Mężczyzna z Kansas (USA) zabił nienarodzone dziecko, podając swojej dziewczynie upieczonego przez siebie naleśnika, zrobionego z ciasta, do którego dodał pokruszony środek aborcyjny.
30 letni Scott Bolling został zatrzymany przez policję, która potwierdziła morderstwo, dokonane w miejscowości WaKeeney. Proces mężczyny od kilku dni trwa w USA.
Jego dziewczyna, Naomi Abbott poroniła 31 stycznia 2014 r., a w jej krwi lekarze znaleźli ślady ślady mifepristone – środka aborcyjnego.
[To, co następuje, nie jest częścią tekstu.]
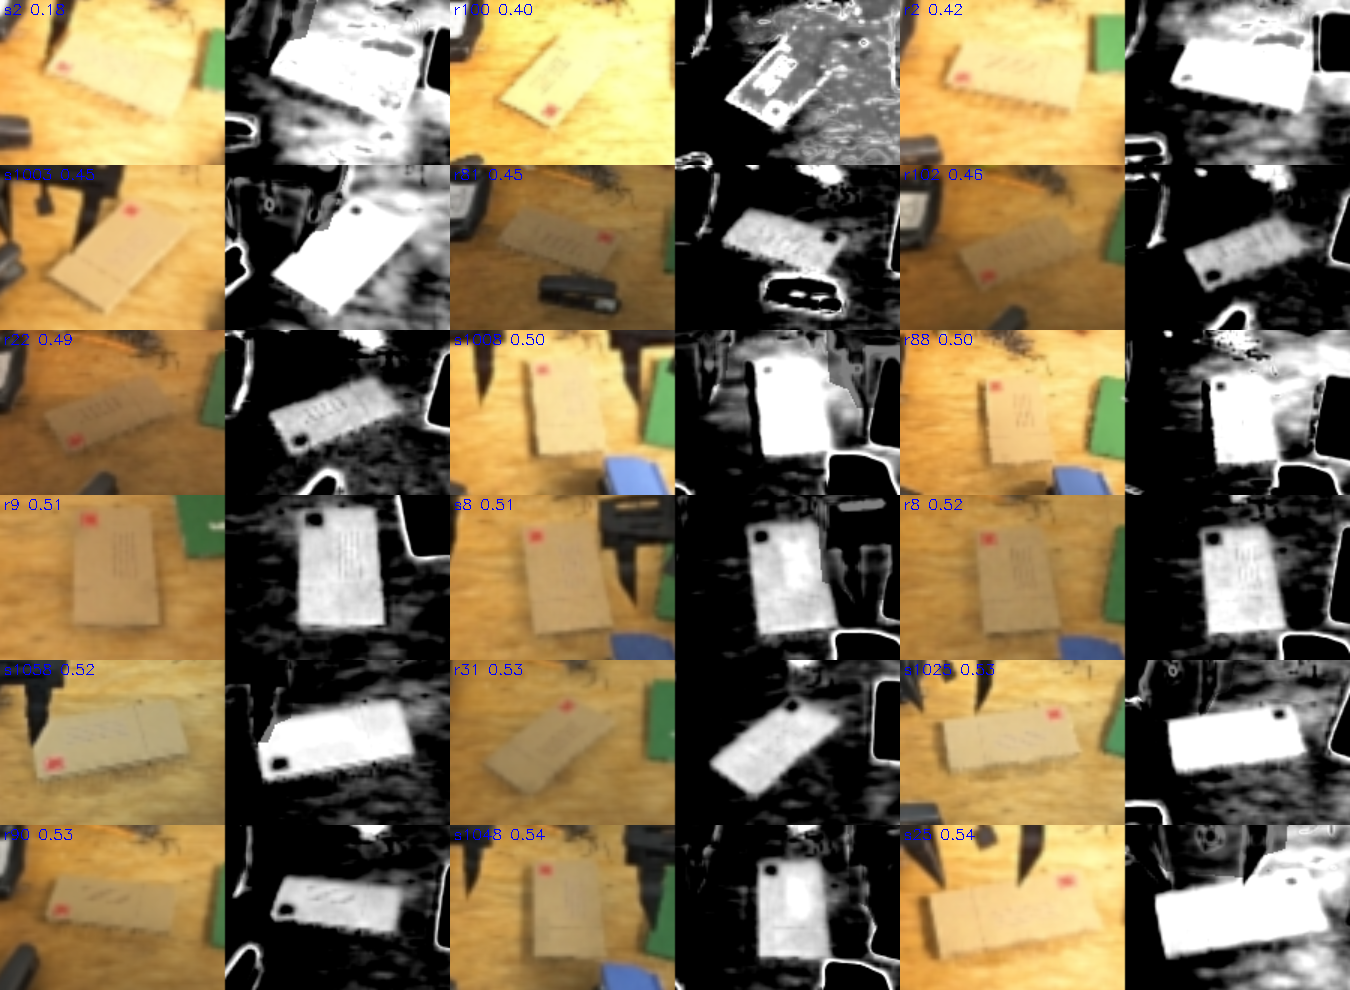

Podczas konfrontacji, Bollig przyznał się do zakupu przez Internet środka poronnego. Użył go do zabicia nienarodzonego dziecka, zatruwając przy okazji swoją dziewczynę.
Mężczyźnie postawiono zarzut morderstwa dziecka pierwszego stopnia.
Zasadniczą rolę w postawieniu zarzutów odgrywa postawa matki. Towarzyszy temu ogromna niekonsekwencja.
Zabójstwo dziecka dokonane zostało wbrew woli matki – stąd zarzut morderstwa pierwszego stopnia. Gdyby kobieta nie chciała dziecka – czyn mężczyzny zostałby uznany „jedynie” jako zwykła medyczna procedura, za którą nie ma żadnej kary.